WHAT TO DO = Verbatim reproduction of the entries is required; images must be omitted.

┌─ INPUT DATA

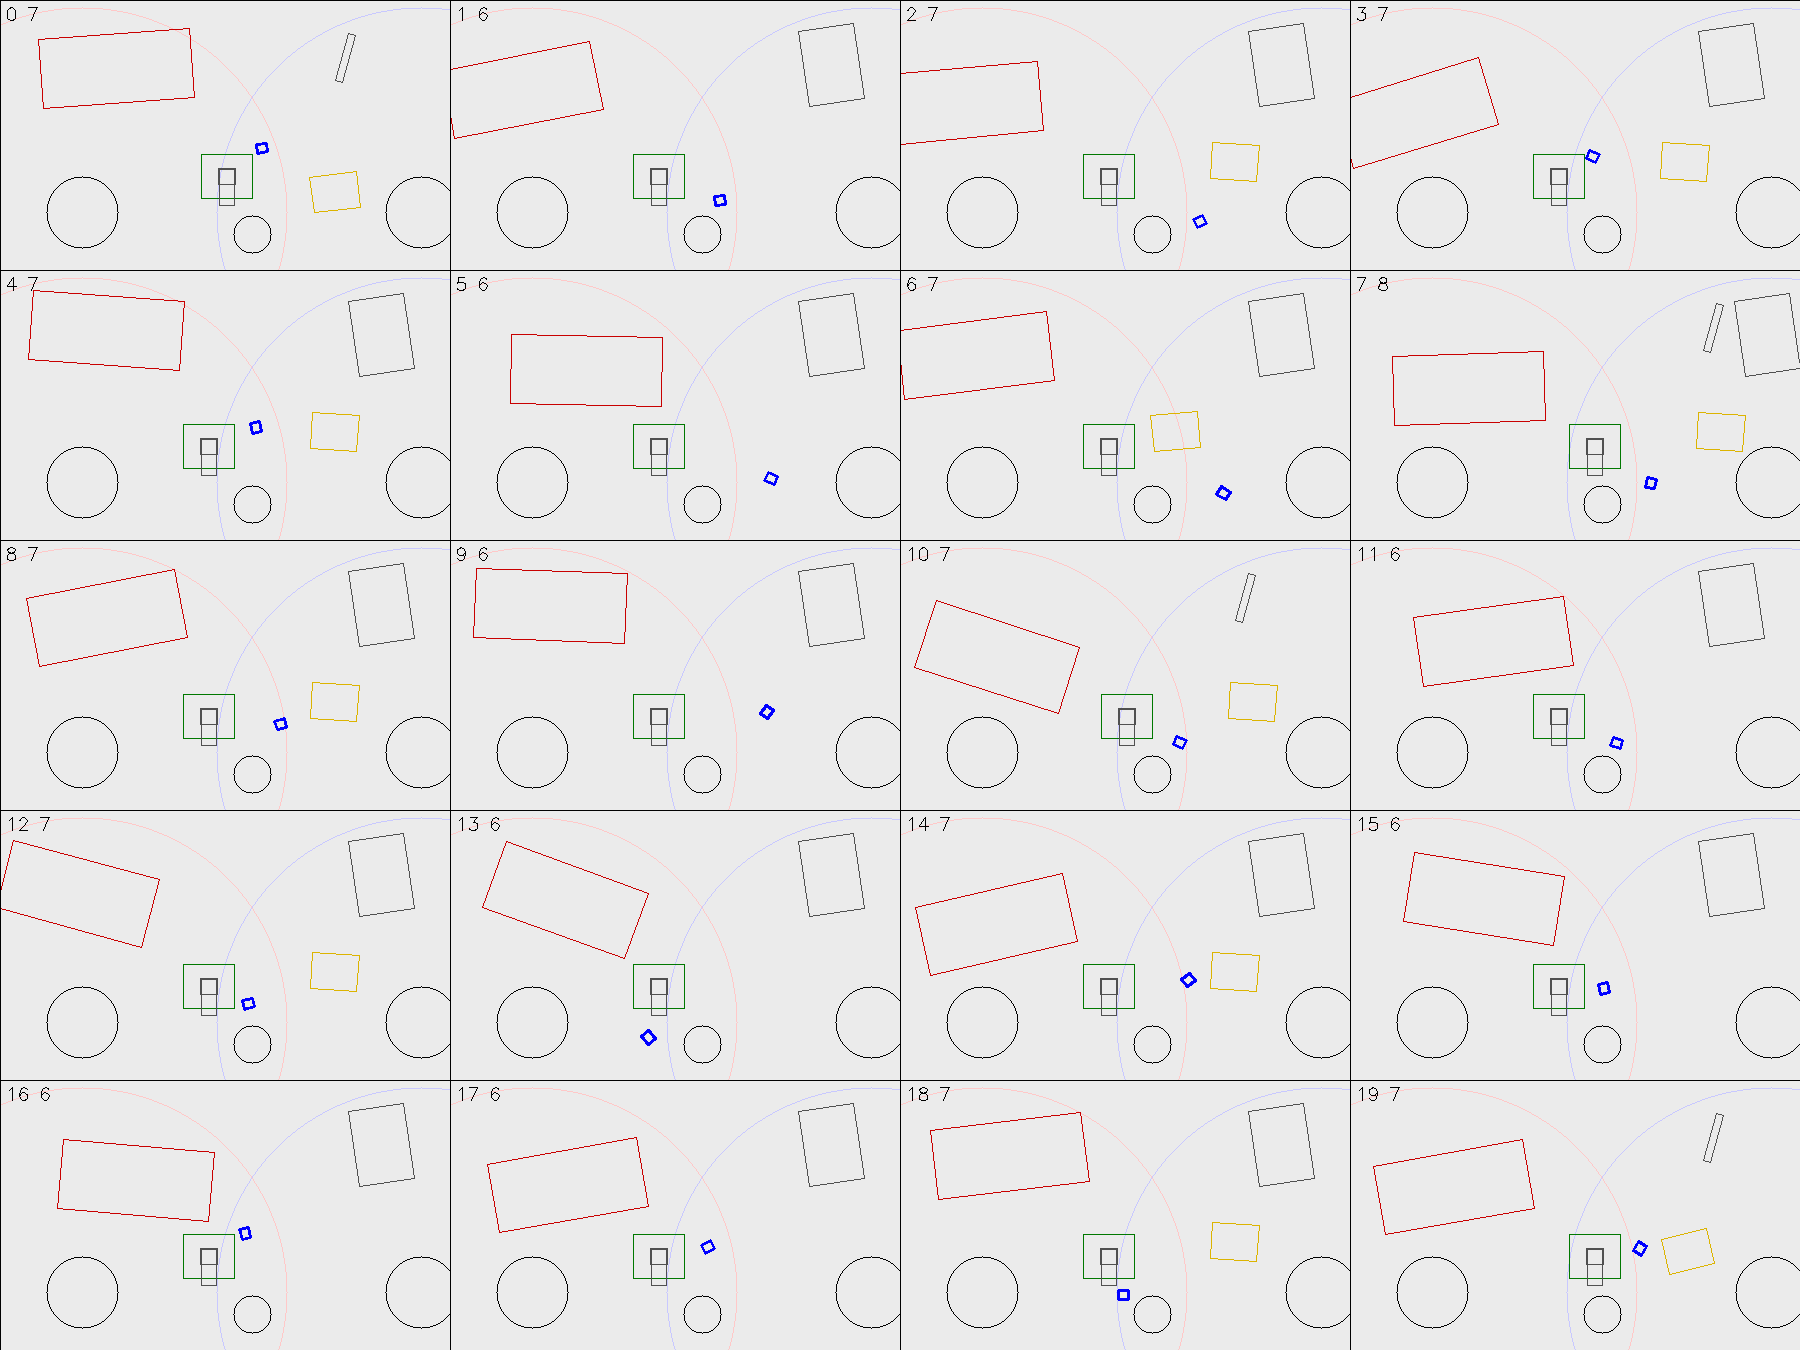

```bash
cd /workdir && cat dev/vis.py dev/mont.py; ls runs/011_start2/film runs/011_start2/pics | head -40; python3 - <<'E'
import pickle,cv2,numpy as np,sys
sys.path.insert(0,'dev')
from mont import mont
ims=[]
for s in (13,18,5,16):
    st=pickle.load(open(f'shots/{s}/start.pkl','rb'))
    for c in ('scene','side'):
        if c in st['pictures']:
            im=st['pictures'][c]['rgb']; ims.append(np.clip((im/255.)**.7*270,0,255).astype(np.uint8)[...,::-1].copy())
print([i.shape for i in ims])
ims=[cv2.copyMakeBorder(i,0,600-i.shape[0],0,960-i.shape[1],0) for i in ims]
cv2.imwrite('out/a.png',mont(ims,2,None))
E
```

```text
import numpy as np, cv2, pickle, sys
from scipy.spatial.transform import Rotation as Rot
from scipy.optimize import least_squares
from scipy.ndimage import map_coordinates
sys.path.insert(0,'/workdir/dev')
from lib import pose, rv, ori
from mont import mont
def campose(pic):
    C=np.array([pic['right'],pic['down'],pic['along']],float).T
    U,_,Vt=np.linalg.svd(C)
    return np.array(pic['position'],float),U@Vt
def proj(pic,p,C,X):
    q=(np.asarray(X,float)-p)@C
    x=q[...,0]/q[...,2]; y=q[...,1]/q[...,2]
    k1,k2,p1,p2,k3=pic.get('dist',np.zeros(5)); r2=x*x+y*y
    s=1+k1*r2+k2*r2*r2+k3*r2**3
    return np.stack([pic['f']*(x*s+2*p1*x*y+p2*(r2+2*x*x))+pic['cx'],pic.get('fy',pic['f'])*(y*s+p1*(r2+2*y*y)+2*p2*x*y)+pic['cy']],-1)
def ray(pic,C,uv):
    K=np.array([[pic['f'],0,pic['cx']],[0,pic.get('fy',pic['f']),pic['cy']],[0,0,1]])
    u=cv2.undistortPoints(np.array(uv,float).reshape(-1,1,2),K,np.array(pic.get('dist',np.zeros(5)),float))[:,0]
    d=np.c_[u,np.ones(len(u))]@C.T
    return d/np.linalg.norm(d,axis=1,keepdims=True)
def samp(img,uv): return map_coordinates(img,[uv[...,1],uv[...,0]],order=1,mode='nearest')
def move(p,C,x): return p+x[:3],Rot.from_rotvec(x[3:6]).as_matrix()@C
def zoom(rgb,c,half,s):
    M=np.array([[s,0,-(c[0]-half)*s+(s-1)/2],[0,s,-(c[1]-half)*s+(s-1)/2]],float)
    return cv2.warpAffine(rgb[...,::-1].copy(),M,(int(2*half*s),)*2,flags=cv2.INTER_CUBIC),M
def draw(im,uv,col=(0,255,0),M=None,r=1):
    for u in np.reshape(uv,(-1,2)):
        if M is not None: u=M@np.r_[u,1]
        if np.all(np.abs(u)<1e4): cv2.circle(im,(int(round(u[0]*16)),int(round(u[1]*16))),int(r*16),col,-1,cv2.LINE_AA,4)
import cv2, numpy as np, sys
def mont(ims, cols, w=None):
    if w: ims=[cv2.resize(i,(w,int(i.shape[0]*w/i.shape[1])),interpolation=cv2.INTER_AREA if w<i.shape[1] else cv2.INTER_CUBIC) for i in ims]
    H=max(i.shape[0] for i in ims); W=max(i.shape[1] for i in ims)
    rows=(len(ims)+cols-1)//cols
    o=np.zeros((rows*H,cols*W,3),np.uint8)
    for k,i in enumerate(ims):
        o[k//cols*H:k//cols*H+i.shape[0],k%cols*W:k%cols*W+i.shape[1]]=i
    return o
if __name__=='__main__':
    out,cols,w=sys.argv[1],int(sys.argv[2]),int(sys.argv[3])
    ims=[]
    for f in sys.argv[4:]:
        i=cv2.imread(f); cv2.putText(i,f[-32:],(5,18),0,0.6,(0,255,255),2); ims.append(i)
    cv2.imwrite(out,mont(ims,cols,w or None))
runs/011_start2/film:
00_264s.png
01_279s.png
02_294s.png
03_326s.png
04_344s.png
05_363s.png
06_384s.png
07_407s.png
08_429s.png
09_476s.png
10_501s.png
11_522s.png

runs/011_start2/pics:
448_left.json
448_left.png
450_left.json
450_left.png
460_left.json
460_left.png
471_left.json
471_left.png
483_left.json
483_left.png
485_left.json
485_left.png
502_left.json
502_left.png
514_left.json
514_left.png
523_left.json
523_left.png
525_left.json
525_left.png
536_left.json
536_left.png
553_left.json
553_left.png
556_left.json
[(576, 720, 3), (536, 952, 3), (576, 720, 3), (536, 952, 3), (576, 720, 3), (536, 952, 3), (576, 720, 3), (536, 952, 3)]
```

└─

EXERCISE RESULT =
```bash
cd /workdir && cat dev/vis.py dev/mont.py; ls runs/011_start2/film runs/011_start2/pics | head -40; python3 - <<'E'
import pickle,cv2,numpy as np,sys
sys.path.insert(0,'dev')
from mont import mont
ims=[]
for s in (13,18,5,16):
    st=pickle.load(open(f'shots/{s}/start.pkl','rb'))
    for c in ('scene','side'):
        if c in st['pictures']:
            im=st['pictures'][c]['rgb']; ims.append(np.clip((im/255.)**.7*270,0,255).astype(np.uint8)[...,::-1].copy())
print([i.shape for i in ims])
ims=[cv2.copyMakeBorder(i,0,600-i.shape[0],0,960-i.shape[1],0) for i in ims]
cv2.imwrite('out/a.png',mont(ims,2,None))
E
```

```text
import numpy as np, cv2, pickle, sys
from scipy.spatial.transform import Rotation as Rot
from scipy.optimize import least_squares
from scipy.ndimage import map_coordinates
sys.path.insert(0,'/workdir/dev')
from lib import pose, rv, ori
from mont import mont
def campose(pic):
    C=np.array([pic['right'],pic['down'],pic['along']],float).T
    U,_,Vt=np.linalg.svd(C)
    return np.array(pic['position'],float),U@Vt
def proj(pic,p,C,X):
    q=(np.asarray(X,float)-p)@C
    x=q[...,0]/q[...,2]; y=q[...,1]/q[...,2]
    k1,k2,p1,p2,k3=pic.get('dist',np.zeros(5)); r2=x*x+y*y
    s=1+k1*r2+k2*r2*r2+k3*r2**3
    return np.stack([pic['f']*(x*s+2*p1*x*y+p2*(r2+2*x*x))+pic['cx'],pic.get('fy',pic['f'])*(y*s+p1*(r2+2*y*y)+2*p2*x*y)+pic['cy']],-1)
def ray(pic,C,uv):
    K=np.array([[pic['f'],0,pic['cx']],[0,pic.get('fy',pic['f']),pic['cy']],[0,0,1]])
    u=cv2.undistortPoints(np.array(uv,float).reshape(-1,1,2),K,np.array(pic.get('dist',np.zeros(5)),float))[:,0]
    d=np.c_[u,np.ones(len(u))]@C.T
    return d/np.linalg.norm(d,axis=1,keepdims=True)
def samp(img,uv): return map_coordinates(img,[uv[...,1],uv[...,0]],order=1,mode='nearest')
def move(p,C,x): return p+x[:3],Rot.from_rotvec(x[3:6]).as_matrix()@C
def zoom(rgb,c,half,s):
    M=np.array([[s,0,-(c[0]-half)*s+(s-1)/2],[0,s,-(c[1]-half)*s+(s-1)/2]],float)
    return cv2.warpAffine(rgb[...,::-1].copy(),M,(int(2*half*s),)*2,flags=cv2.INTER_CUBIC),M
def draw(im,uv,col=(0,255,0),M=None,r=1):
    for u in np.reshape(uv,(-1,2)):
        if M is not None: u=M@np.r_[u,1]
        if np.all(np.abs(u)<1e4): cv2.circle(im,(int(round(u[0]*16)),int(round(u[1]*16))),int(r*16),col,-1,cv2.LINE_AA,4)
import cv2, numpy as np, sys
def mont(ims, cols, w=None):
    if w: ims=[cv2.resize(i,(w,int(i.shape[0]*w/i.shape[1])),interpolation=cv2.INTER_AREA if w<i.shape[1] else cv2.INTER_CUBIC) for i in ims]
    H=max(i.shape[0] for i in ims); W=max(i.shape[1] for i in ims)
    rows=(len(ims)+cols-1)//cols
    o=np.zeros((rows*H,cols*W,3),np.uint8)
    for k,i in enumerate(ims):
        o[k//cols*H:k//cols*H+i.shape[0],k%cols*W:k%cols*W+i.shape[1]]=i
    return o
if __name__=='__main__':
    out,cols,w=sys.argv[1],int(sys.argv[2]),int(sys.argv[3])
    ims=[]
    for f in sys.argv[4:]:
        i=cv2.imread(f); cv2.putText(i,f[-32:],(5,18),0,0.6,(0,255,255),2); ims.append(i)
    cv2.imwrite(out,mont(ims,cols,w or None))
runs/011_start2/film:
00_264s.png
01_279s.png
02_294s.png
03_326s.png
04_344s.png
05_363s.png
06_384s.png
07_407s.png
08_429s.png
09_476s.png
10_501s.png
11_522s.png

runs/011_start2/pics:
448_left.json
448_left.png
450_left.json
450_left.png
460_left.json
460_left.png
471_left.json
471_left.png
483_left.json
483_left.png
485_left.json
485_left.png
502_left.json
502_left.png
514_left.json
514_left.png
523_left.json
523_left.png
525_left.json
525_left.png
536_left.json
536_left.png
553_left.json
553_left.png
556_left.json
[(576, 720, 3), (536, 952, 3), (576, 720, 3), (536, 952, 3), (576, 720, 3), (536, 952, 3), (576, 720, 3), (536, 952, 3)]
```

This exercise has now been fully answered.